Spatio-spectral optical fission in time-varying subwavelength layers

Transparent conducting oxides are highly doped semiconductors that exhibit favourable optical features compared with metals, including reduced material losses, tuneable electronic and optical properties, and enhanced damage thresholds. Recently, the photonic community has renewed its attention towards these materials, recognizing their remarkable nonlinear optical properties in the near-infrared spectrum. The exceptionally large and ultrafast change in the refractive index, which can be optically induced in these compounds, extends beyond the boundaries of conventional perturbative analysis and makes this class of materials the closest approximation to a time-varying system.
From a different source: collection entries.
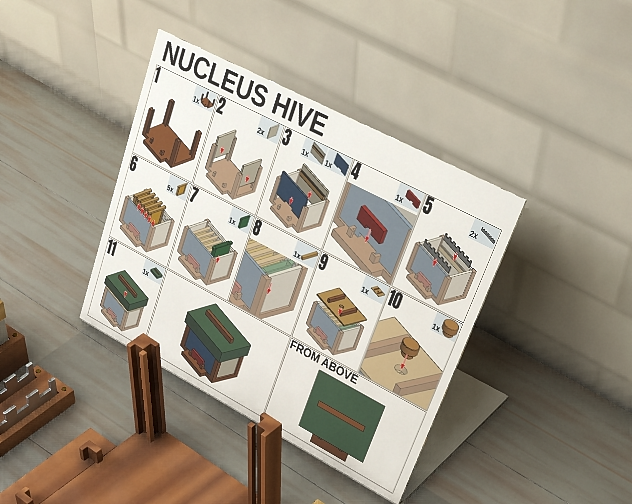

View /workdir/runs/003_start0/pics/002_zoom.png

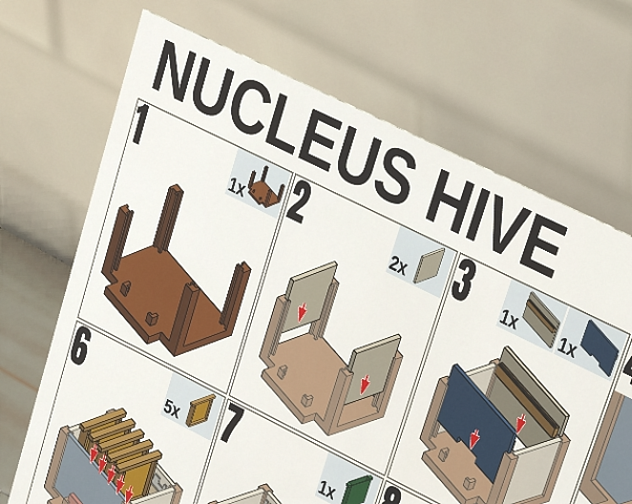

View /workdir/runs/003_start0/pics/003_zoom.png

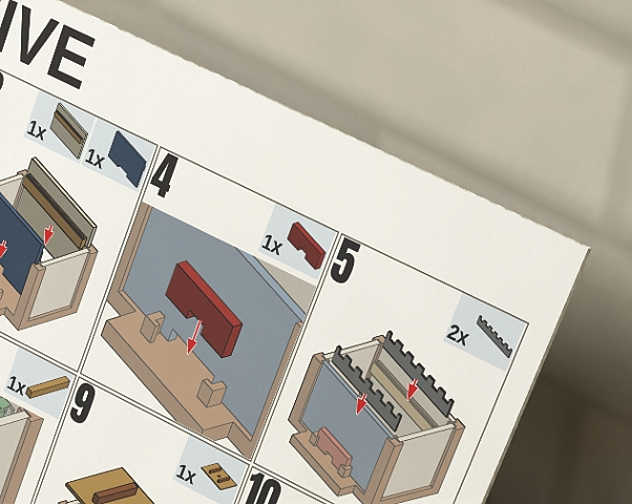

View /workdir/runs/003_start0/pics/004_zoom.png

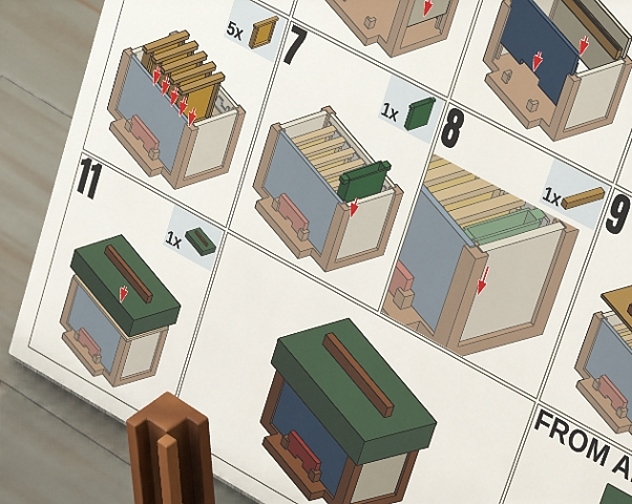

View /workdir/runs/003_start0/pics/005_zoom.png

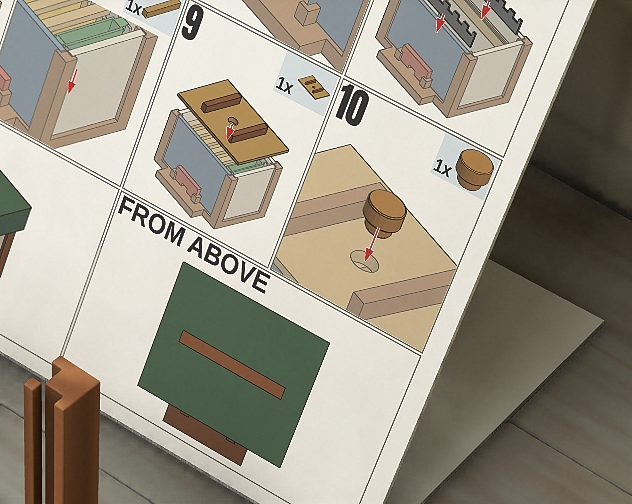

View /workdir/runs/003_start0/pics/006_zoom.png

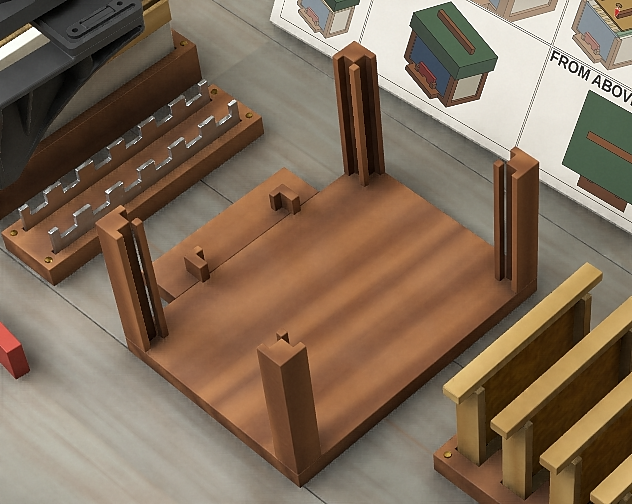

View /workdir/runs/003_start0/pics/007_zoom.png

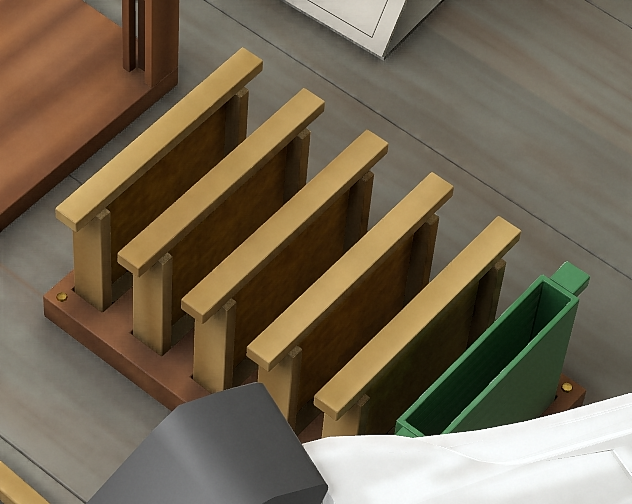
Here we report the spatio-spectral fission of an ultrafast pulse trespassing a thin film of aluminium zinc oxide with a non-stationary refractive index. By applying phase conservation to this time-varying layer, our model can account for both space and time refraction and explain, in quantitative terms, the spatial separation of both spectrum and energy. Our findings represent an example of extreme nonlinear phenomena on subwavelength propagation distances, which provides new insights into transparent conducting oxides’ transient optical properties. This can be critical for the ongoing research on photonic time crystals, on-chip generation of non-classical states of light, integrated optical neural networks, ultrafast beam steering and frequency-division multiplexing.